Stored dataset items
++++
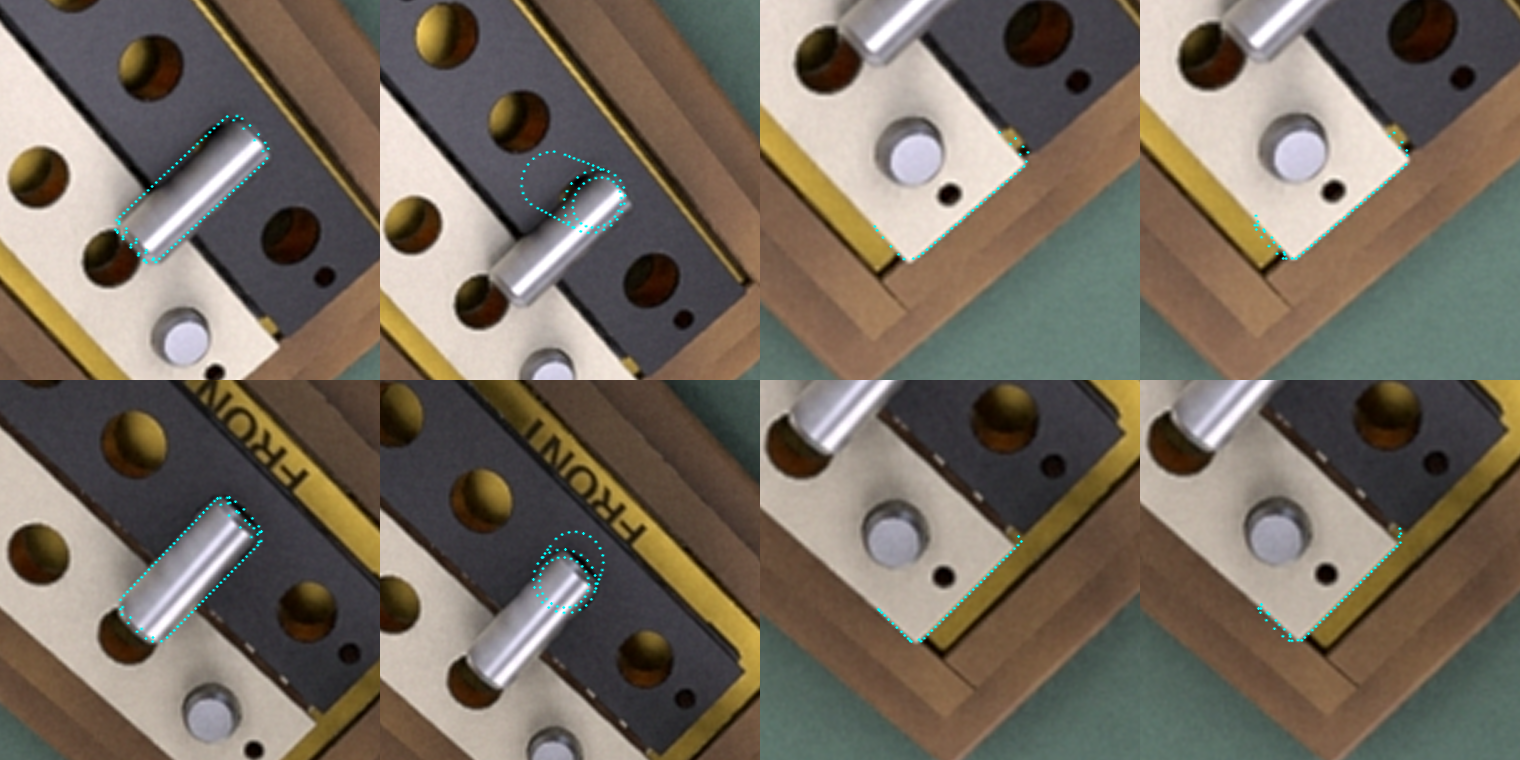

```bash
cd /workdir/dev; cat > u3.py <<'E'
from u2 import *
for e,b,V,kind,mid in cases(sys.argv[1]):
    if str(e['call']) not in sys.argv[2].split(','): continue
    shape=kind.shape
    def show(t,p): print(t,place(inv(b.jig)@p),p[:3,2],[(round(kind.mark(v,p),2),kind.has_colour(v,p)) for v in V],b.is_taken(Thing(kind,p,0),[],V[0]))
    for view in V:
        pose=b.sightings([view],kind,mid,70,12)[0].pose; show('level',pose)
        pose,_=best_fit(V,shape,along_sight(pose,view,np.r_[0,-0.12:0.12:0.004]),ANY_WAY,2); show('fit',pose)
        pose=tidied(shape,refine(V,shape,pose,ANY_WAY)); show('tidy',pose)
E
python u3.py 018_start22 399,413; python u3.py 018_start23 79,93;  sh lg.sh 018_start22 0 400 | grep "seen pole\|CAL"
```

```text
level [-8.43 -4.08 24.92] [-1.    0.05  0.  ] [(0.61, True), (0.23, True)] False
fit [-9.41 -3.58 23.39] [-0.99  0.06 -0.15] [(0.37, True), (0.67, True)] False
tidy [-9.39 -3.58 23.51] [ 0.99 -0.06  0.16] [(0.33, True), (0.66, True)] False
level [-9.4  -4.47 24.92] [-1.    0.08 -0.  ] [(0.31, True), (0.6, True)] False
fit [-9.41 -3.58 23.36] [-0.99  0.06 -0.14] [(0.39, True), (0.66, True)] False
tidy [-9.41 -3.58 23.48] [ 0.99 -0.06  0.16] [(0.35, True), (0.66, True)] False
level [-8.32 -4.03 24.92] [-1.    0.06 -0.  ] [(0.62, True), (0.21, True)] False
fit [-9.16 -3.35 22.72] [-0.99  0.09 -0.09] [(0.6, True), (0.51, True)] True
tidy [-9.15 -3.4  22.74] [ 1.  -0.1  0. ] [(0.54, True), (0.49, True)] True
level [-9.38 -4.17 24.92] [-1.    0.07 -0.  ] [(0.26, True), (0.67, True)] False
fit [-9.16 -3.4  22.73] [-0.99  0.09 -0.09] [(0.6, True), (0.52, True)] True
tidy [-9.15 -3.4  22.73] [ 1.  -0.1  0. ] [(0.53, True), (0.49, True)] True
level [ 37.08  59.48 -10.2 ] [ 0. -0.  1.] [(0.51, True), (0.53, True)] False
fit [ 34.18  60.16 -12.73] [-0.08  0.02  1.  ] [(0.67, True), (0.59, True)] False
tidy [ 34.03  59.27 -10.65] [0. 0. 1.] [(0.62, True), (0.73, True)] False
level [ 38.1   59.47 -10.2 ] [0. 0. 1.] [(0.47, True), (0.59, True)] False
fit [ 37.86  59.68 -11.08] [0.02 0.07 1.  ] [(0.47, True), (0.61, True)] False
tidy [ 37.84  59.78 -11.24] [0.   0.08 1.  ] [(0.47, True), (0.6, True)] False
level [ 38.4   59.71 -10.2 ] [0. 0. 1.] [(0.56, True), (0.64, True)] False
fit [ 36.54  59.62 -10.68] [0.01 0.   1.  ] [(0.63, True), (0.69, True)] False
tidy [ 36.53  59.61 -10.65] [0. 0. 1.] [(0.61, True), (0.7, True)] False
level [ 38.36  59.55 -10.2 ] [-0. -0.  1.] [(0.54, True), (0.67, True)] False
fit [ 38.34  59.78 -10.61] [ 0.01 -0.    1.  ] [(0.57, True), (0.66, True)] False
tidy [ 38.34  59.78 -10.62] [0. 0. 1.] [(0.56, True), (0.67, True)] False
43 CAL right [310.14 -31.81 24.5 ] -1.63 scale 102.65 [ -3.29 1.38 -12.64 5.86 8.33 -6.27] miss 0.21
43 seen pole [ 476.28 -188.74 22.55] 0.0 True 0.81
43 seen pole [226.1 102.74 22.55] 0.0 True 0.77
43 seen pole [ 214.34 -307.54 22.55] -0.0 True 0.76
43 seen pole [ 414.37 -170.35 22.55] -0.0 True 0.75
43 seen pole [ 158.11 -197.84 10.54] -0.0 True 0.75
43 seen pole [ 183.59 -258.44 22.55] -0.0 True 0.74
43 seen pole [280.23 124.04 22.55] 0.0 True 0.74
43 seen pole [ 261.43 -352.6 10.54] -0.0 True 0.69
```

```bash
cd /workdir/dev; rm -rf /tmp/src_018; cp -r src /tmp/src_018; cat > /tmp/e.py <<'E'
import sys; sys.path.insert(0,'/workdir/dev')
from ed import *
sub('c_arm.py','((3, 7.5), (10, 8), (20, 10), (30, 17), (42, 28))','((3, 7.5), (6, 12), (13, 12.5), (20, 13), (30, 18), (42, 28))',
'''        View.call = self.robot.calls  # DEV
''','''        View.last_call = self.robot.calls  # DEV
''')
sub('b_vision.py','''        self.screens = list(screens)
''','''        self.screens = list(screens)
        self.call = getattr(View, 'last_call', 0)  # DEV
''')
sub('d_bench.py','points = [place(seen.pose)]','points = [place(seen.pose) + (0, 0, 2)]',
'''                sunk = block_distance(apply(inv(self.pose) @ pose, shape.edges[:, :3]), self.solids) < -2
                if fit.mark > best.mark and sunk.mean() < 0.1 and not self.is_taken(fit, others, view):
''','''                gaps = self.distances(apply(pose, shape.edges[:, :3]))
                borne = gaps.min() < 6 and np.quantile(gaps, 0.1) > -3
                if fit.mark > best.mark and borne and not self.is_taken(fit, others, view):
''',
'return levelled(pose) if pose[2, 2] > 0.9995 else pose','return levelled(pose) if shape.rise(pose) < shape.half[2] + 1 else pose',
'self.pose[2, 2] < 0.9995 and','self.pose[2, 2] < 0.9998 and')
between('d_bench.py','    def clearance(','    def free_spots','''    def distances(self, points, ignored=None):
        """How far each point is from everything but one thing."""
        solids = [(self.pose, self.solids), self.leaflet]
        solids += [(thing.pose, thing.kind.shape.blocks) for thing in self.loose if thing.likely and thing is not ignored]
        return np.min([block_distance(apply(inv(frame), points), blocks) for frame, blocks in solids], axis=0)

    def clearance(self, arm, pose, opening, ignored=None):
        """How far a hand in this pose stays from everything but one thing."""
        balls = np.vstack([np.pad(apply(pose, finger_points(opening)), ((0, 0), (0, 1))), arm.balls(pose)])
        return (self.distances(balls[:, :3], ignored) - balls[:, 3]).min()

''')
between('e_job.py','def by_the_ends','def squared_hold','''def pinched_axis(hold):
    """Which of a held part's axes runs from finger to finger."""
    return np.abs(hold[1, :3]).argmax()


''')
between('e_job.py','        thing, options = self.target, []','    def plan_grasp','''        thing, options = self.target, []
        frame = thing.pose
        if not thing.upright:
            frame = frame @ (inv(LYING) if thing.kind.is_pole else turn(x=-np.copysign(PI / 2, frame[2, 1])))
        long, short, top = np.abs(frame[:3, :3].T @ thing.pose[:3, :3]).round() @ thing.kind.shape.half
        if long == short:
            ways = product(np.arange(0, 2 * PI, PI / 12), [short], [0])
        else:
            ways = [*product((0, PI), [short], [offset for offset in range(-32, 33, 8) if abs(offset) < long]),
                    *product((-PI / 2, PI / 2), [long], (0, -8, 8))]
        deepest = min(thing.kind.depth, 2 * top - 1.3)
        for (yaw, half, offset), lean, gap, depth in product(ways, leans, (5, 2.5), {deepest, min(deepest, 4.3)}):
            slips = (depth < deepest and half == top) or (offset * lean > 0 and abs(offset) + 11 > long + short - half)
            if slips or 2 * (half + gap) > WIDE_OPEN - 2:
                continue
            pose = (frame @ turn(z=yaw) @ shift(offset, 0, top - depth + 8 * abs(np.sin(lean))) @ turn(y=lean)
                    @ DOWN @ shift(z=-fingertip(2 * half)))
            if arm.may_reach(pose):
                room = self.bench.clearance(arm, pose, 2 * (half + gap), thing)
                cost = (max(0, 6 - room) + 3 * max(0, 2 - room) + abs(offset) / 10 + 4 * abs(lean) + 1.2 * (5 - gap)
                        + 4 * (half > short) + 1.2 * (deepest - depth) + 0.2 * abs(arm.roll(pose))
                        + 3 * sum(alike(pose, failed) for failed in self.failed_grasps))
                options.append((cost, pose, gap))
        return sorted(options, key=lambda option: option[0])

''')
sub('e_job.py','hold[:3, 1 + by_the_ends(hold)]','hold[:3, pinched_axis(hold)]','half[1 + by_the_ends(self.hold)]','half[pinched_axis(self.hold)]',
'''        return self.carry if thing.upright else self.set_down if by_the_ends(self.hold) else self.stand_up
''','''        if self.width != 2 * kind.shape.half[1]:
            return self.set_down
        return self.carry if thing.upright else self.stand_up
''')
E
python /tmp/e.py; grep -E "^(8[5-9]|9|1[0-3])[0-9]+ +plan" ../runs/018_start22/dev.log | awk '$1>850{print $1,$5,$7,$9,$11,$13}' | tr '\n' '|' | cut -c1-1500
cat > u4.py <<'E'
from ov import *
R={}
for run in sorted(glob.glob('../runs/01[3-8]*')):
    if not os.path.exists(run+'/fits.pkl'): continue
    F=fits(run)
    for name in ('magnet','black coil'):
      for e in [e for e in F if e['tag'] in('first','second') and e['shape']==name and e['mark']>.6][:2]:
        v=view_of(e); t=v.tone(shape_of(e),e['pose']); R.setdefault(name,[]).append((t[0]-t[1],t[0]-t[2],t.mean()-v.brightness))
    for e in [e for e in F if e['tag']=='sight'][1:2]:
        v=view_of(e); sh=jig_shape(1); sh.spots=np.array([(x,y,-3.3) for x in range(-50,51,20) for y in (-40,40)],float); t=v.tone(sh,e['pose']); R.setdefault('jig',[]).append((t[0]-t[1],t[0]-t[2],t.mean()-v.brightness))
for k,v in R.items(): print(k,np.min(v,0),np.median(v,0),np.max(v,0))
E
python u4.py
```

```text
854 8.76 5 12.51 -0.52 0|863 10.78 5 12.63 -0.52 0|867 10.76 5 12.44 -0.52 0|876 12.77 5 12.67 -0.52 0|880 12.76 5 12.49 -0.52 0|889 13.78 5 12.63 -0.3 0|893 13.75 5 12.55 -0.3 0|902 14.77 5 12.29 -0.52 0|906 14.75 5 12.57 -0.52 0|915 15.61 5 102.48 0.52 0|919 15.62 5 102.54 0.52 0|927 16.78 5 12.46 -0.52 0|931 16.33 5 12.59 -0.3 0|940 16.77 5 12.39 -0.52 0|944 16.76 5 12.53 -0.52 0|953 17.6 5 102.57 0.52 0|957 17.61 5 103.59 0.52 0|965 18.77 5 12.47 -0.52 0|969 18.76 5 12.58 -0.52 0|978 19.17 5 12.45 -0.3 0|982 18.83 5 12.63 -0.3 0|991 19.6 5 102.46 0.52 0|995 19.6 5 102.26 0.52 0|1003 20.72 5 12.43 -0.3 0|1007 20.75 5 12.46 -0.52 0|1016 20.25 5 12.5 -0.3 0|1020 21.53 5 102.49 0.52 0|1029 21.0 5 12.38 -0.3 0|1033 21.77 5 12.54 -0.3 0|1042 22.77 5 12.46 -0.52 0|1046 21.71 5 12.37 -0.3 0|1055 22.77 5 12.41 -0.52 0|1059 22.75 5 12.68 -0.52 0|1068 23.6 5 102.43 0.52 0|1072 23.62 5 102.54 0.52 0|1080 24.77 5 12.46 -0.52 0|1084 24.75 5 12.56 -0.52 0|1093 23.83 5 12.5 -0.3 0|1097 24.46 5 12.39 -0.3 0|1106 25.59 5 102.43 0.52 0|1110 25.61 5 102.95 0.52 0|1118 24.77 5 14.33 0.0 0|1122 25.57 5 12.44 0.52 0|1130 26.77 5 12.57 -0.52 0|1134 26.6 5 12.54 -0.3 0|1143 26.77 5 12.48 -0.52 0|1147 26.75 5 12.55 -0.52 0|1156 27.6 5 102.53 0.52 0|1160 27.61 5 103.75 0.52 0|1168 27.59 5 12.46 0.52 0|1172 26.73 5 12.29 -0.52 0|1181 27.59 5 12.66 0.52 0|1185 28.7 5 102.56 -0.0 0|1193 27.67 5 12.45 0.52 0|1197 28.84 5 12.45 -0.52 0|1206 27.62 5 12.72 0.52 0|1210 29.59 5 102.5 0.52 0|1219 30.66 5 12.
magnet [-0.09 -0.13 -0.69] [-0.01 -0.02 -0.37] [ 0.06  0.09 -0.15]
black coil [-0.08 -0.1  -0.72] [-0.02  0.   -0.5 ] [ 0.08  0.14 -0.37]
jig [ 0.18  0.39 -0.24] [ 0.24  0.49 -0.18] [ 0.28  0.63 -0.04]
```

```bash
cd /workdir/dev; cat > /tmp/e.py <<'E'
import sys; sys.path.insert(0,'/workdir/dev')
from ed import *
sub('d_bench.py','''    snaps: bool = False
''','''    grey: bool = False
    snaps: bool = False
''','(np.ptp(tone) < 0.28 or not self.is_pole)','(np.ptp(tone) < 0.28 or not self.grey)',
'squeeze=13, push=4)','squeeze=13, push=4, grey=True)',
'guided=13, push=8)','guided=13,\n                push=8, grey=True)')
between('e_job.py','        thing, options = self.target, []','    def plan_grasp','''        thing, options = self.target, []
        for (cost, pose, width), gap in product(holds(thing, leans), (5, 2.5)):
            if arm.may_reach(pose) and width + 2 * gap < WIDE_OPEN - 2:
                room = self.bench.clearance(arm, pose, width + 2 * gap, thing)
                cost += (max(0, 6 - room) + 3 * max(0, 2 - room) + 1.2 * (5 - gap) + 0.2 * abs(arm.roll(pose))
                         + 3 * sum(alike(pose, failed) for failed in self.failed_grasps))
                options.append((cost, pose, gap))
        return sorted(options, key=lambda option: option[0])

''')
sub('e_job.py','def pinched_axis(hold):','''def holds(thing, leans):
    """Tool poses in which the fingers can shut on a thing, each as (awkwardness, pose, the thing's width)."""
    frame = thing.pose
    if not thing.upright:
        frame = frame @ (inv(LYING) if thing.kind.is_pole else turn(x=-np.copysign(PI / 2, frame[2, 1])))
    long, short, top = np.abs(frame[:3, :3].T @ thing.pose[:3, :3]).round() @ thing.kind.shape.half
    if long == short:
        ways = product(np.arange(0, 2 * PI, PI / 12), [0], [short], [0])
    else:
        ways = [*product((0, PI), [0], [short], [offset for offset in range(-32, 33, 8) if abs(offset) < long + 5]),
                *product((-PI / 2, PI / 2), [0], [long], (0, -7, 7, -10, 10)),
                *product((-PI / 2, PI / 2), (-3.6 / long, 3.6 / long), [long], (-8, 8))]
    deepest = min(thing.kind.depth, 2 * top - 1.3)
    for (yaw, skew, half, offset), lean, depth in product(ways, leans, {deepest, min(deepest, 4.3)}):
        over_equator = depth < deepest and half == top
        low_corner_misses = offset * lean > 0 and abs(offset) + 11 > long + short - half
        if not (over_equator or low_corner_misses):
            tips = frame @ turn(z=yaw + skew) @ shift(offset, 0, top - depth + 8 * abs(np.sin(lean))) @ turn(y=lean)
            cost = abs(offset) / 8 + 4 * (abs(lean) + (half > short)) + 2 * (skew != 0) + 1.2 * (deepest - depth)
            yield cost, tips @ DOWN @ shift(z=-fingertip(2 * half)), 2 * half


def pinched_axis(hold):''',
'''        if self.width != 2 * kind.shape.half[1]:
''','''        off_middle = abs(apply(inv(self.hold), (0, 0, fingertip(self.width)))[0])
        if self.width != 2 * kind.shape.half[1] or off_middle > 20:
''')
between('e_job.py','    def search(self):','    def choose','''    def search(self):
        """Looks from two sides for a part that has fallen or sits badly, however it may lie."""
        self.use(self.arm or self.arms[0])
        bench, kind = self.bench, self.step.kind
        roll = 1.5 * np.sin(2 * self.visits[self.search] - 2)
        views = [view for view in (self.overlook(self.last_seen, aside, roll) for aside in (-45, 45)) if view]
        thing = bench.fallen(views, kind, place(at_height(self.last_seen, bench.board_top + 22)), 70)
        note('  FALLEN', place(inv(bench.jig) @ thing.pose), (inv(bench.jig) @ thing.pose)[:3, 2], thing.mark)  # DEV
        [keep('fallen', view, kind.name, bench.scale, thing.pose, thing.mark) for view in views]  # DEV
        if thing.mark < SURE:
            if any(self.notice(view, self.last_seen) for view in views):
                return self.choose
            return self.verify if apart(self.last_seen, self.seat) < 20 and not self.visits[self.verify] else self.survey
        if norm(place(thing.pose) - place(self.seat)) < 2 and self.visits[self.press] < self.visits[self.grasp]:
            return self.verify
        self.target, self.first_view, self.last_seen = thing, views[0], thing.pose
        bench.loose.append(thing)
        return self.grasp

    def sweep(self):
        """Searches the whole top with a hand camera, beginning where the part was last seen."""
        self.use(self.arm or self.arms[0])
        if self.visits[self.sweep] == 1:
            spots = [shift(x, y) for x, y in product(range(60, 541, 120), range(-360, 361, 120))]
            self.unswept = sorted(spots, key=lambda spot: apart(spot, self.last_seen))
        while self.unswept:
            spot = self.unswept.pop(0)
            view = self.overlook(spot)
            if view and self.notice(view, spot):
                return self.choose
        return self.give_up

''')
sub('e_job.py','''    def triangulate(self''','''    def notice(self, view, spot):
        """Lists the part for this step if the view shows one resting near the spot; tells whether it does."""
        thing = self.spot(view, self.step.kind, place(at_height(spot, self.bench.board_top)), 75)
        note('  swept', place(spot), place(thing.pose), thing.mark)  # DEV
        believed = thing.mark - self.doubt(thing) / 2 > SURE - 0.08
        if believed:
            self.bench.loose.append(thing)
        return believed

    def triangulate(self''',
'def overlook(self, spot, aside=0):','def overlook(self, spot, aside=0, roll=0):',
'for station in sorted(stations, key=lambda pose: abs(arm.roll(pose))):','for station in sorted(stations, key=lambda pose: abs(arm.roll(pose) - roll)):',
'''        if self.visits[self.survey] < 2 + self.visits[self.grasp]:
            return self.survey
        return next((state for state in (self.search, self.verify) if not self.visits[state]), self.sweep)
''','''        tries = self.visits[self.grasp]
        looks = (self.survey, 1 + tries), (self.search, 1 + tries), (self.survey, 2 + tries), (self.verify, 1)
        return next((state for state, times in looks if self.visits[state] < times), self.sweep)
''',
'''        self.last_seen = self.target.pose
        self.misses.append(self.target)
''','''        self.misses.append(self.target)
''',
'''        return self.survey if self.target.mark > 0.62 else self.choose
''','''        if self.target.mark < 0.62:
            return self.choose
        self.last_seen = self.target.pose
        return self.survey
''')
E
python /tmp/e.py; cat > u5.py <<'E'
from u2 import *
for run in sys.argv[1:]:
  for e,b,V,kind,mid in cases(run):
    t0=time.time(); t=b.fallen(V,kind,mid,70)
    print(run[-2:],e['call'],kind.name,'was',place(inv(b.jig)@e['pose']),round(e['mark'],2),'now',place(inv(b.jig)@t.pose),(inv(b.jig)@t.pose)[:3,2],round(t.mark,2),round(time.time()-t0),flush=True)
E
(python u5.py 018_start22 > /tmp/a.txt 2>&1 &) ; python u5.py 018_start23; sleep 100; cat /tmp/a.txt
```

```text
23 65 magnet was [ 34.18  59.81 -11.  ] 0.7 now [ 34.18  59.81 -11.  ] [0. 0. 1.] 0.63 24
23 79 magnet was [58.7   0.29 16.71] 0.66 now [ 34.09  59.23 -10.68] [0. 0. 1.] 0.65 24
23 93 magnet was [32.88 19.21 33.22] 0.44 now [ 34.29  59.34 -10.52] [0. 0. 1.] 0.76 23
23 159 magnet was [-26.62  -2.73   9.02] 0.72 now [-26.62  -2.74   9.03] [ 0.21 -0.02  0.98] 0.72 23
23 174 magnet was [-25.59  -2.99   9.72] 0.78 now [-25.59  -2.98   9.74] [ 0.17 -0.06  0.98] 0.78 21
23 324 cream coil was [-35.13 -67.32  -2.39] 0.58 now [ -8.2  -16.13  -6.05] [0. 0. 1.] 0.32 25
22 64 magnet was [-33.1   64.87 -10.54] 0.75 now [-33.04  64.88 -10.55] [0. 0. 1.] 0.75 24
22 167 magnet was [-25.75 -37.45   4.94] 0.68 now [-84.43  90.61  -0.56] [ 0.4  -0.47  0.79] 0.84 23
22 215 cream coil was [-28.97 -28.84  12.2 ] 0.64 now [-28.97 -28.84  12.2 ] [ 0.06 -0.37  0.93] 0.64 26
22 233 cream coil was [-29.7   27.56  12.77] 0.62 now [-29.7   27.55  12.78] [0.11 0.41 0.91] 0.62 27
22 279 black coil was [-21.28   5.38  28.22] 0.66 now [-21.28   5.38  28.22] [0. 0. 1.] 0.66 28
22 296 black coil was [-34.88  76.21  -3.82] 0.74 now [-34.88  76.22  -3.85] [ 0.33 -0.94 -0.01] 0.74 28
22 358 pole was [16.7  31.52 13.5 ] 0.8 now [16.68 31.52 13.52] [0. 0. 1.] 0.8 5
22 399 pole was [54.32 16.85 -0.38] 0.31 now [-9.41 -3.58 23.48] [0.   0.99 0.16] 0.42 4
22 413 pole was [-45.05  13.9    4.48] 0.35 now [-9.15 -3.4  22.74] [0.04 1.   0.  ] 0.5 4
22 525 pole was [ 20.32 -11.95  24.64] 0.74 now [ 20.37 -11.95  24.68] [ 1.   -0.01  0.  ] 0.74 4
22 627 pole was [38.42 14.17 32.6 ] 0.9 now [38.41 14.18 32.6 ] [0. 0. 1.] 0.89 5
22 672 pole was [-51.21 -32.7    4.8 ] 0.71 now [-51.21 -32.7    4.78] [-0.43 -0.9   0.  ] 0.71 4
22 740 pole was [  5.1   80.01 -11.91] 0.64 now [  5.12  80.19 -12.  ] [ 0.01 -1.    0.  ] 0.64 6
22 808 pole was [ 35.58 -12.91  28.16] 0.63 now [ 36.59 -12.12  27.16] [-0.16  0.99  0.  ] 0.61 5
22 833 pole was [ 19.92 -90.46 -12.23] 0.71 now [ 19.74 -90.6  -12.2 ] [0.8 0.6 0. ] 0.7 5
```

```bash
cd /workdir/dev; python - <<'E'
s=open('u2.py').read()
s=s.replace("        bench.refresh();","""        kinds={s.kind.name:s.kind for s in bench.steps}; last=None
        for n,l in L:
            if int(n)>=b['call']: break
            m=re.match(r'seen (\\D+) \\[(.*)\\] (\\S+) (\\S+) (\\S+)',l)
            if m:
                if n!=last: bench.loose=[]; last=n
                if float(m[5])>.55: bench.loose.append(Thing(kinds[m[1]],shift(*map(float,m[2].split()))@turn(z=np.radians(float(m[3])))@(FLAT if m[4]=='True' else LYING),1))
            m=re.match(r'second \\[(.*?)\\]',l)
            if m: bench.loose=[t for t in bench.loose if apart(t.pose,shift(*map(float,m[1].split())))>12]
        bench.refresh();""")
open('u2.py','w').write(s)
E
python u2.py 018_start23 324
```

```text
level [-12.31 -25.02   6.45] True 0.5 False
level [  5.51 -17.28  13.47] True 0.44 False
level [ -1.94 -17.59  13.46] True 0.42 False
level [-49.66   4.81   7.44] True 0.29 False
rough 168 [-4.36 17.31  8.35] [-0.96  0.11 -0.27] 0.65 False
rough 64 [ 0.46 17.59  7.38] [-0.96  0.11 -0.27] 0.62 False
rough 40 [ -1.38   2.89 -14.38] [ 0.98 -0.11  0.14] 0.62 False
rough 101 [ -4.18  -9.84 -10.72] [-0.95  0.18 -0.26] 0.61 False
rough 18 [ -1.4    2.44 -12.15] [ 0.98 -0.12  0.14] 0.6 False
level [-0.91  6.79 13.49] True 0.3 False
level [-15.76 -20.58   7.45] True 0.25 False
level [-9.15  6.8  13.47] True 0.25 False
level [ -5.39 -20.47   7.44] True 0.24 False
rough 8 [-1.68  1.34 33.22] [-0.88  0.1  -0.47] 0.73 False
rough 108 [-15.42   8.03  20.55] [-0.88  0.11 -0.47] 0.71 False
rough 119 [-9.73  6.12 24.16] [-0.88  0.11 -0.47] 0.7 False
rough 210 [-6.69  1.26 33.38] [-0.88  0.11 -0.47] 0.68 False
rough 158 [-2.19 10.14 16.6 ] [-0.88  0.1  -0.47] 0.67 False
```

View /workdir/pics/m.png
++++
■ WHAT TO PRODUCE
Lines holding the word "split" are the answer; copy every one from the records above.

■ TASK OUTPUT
    if str(e['call']) not in sys.argv[2].split(','): continue
                if float(m[5])>.55: bench.loose.append(Thing(kinds[m[1]],shift(*map(float,m[2].split()))@turn(z=np.radians(float(m[3])))@(FLAT if m[4]=='True' else LYING),1))
            if m: bench.loose=[t for t in bench.loose if apart(t.pose,shift(*map(float,m[1].split())))>12]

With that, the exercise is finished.